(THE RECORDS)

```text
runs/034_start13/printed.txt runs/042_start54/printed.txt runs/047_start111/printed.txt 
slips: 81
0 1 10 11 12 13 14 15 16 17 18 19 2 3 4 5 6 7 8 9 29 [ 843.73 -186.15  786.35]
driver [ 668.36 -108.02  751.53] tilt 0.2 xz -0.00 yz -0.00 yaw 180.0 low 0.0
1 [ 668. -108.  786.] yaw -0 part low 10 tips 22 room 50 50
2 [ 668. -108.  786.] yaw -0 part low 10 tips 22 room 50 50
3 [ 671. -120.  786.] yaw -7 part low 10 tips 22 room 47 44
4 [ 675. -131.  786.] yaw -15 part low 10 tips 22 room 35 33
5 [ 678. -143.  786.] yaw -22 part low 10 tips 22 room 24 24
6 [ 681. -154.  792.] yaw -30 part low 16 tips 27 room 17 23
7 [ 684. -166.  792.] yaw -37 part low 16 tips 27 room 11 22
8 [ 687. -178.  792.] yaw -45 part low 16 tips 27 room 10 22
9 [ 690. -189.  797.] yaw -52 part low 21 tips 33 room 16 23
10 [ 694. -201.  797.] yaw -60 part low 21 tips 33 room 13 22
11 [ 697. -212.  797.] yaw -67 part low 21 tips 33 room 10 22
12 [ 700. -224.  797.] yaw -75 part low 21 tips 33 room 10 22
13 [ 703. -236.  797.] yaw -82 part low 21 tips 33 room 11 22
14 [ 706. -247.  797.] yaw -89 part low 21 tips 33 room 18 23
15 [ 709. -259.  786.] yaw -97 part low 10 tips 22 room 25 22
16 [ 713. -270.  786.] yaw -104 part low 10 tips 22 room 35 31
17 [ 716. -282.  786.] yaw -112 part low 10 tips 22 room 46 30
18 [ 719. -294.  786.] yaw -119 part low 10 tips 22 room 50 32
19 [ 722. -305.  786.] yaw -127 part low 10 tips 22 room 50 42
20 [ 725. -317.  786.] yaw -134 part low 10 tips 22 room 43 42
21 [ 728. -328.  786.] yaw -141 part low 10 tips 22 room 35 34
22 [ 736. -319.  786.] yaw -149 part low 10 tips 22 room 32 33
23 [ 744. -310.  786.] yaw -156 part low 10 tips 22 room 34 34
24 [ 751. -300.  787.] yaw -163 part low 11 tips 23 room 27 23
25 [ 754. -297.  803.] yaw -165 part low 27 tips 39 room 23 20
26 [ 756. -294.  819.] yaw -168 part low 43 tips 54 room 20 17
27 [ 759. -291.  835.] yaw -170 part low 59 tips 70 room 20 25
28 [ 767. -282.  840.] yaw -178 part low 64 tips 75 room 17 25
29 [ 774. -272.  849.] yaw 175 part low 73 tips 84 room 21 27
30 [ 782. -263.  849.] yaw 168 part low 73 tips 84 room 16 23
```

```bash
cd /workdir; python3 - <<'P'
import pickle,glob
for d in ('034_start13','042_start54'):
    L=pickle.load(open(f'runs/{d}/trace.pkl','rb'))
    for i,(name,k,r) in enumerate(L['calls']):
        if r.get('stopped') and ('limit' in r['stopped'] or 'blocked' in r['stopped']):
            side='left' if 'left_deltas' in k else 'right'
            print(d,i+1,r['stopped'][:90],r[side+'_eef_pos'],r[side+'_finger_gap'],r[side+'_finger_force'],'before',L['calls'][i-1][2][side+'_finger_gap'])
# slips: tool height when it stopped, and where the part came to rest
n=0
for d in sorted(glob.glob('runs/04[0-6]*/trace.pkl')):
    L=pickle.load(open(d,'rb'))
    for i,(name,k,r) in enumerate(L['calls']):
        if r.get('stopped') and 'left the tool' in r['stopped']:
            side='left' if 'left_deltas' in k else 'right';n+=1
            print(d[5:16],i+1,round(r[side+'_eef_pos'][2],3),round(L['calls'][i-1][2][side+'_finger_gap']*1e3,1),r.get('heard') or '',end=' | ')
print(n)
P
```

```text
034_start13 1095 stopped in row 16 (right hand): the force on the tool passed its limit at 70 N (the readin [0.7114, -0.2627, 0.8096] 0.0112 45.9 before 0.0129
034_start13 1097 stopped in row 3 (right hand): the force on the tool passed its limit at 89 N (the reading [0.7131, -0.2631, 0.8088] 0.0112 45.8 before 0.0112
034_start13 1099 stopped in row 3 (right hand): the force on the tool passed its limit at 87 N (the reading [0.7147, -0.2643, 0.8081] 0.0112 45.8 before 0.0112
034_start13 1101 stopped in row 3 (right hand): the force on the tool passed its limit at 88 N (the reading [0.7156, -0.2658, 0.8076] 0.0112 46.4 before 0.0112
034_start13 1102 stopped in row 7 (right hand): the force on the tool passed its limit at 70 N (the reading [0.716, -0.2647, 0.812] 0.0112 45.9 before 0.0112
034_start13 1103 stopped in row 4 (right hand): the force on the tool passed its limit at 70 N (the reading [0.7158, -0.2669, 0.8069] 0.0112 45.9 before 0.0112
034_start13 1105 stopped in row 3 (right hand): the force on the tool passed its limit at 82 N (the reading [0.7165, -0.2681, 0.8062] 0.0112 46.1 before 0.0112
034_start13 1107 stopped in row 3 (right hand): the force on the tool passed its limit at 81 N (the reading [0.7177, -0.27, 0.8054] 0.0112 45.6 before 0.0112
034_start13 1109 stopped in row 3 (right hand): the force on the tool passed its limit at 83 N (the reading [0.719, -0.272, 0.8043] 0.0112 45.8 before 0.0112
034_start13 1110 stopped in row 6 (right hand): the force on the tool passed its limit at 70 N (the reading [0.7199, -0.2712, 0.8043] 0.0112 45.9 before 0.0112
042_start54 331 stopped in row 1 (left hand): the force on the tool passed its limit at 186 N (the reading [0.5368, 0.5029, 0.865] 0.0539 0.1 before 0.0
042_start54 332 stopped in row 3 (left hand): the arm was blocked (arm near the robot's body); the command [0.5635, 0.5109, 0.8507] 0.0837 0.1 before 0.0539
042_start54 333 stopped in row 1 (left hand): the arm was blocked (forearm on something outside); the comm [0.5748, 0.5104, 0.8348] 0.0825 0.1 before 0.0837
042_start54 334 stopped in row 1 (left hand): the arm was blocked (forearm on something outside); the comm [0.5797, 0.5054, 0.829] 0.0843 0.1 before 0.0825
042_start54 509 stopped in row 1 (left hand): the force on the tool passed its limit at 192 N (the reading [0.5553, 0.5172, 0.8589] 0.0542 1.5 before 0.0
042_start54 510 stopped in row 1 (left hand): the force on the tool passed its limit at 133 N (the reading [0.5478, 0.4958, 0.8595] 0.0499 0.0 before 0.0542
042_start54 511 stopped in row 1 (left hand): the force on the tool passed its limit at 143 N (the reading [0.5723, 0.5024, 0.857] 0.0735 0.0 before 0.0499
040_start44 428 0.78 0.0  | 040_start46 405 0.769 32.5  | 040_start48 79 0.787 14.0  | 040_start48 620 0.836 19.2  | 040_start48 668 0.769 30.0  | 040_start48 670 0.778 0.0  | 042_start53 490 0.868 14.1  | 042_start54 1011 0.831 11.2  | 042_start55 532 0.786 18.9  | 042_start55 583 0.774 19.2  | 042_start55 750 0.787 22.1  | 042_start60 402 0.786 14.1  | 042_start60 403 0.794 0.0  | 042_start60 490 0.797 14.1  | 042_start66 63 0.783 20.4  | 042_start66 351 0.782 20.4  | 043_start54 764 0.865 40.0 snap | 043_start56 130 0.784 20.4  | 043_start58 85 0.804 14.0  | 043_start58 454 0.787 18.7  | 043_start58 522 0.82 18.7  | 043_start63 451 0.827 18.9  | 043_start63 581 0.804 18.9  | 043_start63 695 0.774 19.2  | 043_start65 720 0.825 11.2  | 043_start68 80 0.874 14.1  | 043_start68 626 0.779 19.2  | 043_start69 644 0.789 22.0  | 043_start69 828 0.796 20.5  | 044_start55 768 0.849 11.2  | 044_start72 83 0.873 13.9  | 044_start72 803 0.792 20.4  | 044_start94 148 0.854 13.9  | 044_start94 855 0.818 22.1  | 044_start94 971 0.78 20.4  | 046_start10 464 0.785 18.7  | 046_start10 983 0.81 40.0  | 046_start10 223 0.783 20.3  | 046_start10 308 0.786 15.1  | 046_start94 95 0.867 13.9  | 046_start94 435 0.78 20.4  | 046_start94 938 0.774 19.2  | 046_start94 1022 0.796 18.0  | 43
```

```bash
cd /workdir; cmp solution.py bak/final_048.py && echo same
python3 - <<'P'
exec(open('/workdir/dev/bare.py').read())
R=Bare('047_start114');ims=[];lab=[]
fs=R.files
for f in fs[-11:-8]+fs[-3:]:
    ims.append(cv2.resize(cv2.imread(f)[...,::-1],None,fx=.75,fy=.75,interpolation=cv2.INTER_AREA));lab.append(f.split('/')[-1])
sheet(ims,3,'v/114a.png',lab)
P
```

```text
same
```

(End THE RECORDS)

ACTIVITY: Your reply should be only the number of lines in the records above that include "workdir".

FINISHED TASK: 3